M.F.: That the coalition of pro-autonomy and pro-independence Corsican parties won was great news. The first generation of Corsican nationalists who decided on the political path appeared in the ‘50s, but the reaction of the French state was very severe, even hysterical. The youth section of the Corsican Regionalist Action party moved to the FLNC as a reaction. After that came France’s dirty war against the Corsican nationalists, with the creation even of a type of French GAL, the FRANCIA. This interrupted the evolution of Corsican nationalist movement. Now it’s as if they’ve managed to move past this interruption and the Corsican nationalist movement can return to politics.

N: In 2017 Corsica will have a new political entity, the unique territorial authority, which the current Corsican government wants to make as pro-autonomous as possible. In Italy, on the other hand, we’ve spent months following the debate over the constitutional reform put forward by the prime minister Matteo Renzi in which many voices in Sardinia, in Friuli or in the Vall d’Aosta accused him of wanting to centralise powers.

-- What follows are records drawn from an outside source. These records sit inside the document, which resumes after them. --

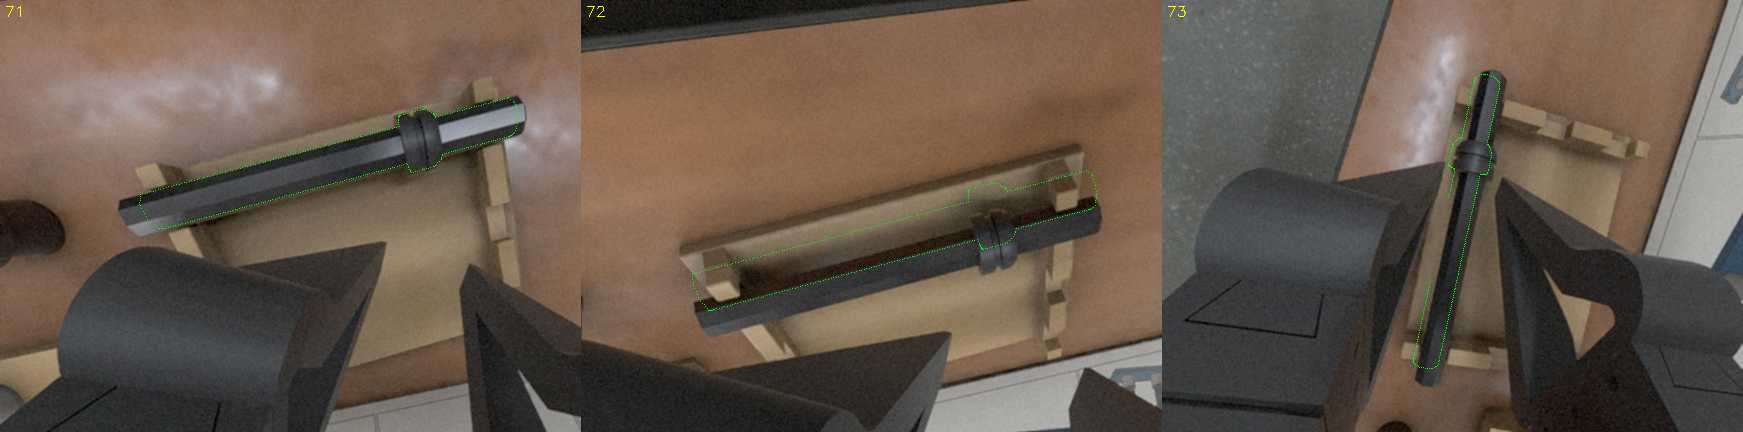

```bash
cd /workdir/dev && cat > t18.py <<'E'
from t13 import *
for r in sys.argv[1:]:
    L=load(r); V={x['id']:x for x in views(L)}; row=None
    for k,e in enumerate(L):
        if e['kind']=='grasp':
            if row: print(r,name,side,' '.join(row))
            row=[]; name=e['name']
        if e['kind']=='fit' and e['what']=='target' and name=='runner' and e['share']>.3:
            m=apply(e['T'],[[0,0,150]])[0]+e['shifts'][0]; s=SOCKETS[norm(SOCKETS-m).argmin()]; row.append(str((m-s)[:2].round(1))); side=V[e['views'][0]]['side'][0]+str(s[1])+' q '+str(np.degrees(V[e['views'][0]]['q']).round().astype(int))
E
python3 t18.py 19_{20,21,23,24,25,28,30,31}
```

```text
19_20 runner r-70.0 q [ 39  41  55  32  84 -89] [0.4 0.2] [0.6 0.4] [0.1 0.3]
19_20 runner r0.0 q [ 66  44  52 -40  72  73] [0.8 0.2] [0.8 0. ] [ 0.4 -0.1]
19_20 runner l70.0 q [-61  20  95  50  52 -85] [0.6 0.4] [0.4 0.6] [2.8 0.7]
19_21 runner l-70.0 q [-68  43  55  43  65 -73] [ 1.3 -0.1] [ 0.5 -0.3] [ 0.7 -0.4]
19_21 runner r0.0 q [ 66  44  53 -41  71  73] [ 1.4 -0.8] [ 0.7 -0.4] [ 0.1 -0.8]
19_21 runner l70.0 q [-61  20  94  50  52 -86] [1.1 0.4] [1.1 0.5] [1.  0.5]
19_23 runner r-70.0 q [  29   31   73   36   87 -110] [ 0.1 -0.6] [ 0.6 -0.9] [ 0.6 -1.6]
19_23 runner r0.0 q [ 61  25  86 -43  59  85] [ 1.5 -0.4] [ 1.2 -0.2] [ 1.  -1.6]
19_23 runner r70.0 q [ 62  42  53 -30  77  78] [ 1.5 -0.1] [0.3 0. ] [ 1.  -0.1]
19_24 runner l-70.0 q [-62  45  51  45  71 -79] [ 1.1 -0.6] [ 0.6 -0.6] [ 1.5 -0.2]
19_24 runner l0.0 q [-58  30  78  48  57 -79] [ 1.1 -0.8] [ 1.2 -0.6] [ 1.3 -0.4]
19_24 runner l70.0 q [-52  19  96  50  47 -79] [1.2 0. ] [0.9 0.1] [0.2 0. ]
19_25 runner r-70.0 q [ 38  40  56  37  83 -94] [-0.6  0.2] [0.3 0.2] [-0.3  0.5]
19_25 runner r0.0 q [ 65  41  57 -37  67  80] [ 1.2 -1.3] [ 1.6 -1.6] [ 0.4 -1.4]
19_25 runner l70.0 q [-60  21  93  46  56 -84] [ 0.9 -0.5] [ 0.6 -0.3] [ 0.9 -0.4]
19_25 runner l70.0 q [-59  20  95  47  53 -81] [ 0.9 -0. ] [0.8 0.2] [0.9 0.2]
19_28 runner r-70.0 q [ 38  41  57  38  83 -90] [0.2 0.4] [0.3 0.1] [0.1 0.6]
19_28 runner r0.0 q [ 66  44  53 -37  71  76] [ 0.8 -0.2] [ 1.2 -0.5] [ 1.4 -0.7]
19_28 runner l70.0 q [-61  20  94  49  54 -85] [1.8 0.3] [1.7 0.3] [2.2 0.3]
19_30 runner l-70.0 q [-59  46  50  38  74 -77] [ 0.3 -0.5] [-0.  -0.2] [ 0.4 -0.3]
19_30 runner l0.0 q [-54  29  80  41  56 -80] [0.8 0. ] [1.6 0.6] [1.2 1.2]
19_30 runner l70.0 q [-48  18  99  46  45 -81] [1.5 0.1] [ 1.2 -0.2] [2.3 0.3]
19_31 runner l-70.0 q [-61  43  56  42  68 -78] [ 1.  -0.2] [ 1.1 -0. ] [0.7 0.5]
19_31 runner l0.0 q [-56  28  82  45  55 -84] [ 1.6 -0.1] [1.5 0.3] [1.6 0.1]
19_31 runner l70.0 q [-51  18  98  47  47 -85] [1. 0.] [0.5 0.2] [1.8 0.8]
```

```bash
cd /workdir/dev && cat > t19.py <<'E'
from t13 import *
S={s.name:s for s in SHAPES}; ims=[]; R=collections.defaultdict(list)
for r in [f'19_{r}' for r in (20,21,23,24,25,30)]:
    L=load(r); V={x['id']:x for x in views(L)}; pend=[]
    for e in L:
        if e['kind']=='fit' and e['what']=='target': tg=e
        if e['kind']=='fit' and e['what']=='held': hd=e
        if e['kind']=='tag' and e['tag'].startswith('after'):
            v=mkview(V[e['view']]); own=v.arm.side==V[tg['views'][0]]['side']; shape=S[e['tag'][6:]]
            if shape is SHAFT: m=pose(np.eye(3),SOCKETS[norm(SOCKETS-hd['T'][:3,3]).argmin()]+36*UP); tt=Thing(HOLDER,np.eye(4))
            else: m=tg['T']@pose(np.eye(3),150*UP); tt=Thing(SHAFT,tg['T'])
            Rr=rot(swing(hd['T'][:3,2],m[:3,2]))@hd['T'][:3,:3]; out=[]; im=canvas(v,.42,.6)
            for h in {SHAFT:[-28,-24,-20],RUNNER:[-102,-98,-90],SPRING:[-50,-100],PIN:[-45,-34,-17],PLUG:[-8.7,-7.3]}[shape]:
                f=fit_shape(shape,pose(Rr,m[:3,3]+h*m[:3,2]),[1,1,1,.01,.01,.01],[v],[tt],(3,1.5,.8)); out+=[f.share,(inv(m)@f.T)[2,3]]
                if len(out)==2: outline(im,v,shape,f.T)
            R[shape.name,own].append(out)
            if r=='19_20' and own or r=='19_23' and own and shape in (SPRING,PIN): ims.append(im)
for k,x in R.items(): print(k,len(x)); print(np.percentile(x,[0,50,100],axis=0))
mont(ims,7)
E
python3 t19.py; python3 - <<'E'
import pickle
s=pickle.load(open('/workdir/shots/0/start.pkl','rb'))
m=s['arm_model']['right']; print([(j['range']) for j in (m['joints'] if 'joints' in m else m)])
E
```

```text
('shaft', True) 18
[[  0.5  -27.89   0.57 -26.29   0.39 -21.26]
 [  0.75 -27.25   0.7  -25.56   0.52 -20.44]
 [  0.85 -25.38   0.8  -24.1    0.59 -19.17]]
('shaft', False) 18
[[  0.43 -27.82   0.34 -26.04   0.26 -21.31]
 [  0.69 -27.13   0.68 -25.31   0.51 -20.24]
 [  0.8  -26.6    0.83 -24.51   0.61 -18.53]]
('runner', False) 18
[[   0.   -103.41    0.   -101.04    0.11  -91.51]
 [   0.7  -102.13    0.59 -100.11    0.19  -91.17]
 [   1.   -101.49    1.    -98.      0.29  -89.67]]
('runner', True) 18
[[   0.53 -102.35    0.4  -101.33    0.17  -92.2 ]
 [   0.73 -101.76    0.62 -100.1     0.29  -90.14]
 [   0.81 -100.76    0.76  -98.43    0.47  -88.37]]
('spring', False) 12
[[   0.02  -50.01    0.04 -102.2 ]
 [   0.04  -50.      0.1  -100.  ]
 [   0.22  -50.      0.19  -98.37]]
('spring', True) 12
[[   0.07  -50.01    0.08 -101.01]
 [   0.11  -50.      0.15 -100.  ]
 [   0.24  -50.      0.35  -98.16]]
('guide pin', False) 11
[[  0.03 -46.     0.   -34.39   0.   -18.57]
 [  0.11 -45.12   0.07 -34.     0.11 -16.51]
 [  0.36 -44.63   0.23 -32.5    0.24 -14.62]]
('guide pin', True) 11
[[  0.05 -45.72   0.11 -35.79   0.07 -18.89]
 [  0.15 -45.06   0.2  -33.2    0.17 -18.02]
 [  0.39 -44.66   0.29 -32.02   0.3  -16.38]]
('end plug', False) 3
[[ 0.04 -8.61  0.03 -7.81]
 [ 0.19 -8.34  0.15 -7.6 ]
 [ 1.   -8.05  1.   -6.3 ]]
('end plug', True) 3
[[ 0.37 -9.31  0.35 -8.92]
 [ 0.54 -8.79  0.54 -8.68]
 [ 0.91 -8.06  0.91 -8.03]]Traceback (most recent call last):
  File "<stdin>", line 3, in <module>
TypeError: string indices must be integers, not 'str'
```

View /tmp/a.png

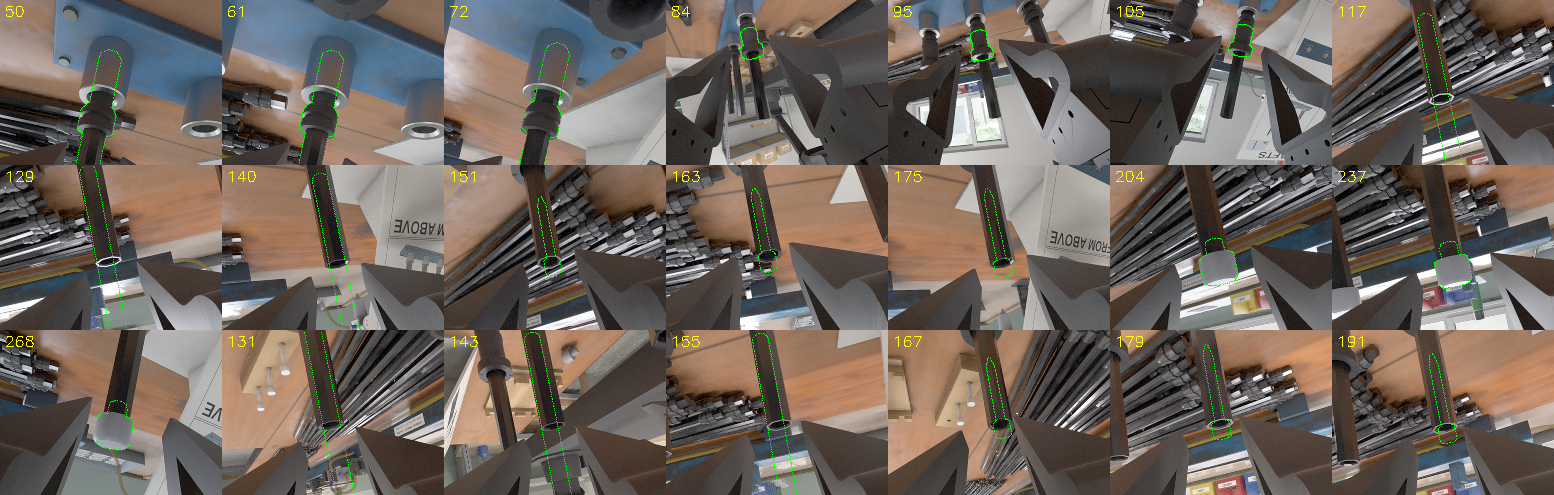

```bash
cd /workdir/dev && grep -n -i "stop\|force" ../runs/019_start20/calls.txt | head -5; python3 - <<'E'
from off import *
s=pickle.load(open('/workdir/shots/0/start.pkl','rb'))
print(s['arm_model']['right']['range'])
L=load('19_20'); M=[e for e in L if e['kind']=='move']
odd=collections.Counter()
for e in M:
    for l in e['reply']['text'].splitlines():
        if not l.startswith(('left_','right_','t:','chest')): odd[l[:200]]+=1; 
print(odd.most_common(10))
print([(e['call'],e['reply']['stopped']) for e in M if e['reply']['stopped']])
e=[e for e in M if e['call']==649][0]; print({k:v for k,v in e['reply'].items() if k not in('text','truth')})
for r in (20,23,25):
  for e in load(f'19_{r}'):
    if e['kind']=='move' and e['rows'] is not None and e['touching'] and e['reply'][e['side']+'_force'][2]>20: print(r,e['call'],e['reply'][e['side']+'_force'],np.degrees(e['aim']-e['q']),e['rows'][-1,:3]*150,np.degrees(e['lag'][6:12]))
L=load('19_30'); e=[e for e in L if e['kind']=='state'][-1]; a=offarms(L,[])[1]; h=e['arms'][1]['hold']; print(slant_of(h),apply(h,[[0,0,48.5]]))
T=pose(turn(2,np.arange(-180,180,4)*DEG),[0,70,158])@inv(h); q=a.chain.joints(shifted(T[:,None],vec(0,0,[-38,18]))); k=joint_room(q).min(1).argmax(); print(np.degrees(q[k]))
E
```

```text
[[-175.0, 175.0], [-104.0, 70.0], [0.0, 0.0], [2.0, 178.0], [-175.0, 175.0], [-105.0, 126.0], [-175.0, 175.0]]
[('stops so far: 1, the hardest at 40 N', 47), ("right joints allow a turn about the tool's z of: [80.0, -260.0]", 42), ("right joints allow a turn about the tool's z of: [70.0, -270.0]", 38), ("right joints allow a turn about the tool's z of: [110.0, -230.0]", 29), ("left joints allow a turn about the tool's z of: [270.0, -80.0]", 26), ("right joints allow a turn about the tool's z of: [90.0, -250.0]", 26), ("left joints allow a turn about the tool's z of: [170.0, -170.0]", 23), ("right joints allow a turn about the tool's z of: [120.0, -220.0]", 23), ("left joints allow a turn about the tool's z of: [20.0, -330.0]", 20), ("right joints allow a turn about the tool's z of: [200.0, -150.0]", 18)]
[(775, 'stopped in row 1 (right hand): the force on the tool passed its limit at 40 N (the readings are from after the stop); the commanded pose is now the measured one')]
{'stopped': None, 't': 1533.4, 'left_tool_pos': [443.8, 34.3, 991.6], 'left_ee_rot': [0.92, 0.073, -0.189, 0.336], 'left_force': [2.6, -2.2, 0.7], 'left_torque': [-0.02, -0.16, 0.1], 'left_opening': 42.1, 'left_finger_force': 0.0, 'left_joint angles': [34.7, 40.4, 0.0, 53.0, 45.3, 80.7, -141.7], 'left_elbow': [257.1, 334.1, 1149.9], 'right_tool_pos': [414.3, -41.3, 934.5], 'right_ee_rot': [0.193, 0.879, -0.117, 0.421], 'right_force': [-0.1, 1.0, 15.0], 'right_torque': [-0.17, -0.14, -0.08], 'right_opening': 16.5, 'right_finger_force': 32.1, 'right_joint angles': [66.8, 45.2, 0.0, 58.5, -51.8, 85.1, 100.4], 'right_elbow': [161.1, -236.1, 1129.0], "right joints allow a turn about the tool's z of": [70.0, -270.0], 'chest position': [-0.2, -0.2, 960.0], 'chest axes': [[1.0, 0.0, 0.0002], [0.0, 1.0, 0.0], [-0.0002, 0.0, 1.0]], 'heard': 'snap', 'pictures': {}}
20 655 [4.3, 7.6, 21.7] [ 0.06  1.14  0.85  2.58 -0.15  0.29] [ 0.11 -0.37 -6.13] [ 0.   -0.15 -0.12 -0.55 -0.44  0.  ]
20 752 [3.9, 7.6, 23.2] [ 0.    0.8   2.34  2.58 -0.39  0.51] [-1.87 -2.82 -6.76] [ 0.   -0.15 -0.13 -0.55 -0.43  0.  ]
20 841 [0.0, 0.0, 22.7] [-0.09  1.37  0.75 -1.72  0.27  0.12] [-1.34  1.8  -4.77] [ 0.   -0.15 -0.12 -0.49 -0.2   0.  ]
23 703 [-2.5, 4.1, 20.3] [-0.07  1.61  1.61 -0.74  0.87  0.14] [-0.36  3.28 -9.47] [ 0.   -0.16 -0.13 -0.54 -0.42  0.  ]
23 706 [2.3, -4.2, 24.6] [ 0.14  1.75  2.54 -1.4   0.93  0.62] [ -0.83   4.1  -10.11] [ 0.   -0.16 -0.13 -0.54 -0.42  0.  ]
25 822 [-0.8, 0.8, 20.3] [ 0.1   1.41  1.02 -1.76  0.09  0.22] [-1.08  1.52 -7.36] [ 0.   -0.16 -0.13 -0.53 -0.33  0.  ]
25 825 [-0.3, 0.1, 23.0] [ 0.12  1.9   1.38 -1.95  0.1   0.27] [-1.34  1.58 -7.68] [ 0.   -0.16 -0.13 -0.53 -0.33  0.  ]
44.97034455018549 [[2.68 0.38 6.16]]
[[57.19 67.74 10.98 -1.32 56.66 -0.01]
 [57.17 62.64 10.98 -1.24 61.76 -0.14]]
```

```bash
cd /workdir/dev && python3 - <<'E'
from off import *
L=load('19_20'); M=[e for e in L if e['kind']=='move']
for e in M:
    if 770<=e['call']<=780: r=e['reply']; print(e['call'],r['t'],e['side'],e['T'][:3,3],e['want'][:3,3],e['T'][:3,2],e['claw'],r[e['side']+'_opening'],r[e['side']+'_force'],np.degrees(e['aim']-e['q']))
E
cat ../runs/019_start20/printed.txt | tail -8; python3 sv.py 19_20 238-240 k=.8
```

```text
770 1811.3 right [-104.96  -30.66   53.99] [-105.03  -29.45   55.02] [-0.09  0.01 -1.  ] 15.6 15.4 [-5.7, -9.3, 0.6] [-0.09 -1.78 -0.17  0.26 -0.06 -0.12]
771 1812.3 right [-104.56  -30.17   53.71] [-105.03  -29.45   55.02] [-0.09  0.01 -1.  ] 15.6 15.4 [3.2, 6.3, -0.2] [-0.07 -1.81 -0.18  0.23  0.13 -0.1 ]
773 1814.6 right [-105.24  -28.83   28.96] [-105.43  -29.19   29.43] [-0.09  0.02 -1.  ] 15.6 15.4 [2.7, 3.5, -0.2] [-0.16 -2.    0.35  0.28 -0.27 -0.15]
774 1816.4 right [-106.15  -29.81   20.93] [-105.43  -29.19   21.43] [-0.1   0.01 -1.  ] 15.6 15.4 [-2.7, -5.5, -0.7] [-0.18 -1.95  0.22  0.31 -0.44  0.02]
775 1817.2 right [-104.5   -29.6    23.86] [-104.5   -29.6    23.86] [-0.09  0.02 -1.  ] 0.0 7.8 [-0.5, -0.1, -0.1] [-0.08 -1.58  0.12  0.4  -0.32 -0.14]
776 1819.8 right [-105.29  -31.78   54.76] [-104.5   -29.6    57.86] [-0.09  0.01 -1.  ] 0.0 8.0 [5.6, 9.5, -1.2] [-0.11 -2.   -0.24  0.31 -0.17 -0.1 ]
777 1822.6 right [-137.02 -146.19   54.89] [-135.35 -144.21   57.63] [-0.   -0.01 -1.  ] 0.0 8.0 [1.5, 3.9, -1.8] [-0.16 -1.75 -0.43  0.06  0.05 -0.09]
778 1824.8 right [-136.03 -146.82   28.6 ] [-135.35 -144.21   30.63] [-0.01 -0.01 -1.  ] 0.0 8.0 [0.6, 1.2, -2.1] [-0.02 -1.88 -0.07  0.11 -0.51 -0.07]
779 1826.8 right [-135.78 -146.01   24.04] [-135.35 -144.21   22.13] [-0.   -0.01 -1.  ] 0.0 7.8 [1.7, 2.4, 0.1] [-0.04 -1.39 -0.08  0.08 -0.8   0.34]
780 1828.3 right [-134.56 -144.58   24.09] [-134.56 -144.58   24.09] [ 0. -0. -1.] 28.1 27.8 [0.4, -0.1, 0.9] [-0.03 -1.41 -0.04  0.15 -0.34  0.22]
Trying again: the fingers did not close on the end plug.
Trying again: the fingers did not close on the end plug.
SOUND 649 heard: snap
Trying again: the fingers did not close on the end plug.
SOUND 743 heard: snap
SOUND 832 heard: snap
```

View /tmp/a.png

M.F.: That started during Berlusconi’s era, with the idea of extending a form of strange federalism through the whole of Italy in alliance with Lega Nord. It seems that Renzi is following the line of watering down the autonomy of the five regions with a special statute. It may be that Renzi wants to make a more centralised state. We hope that it’s just his own idea and not something more general in Italian politics.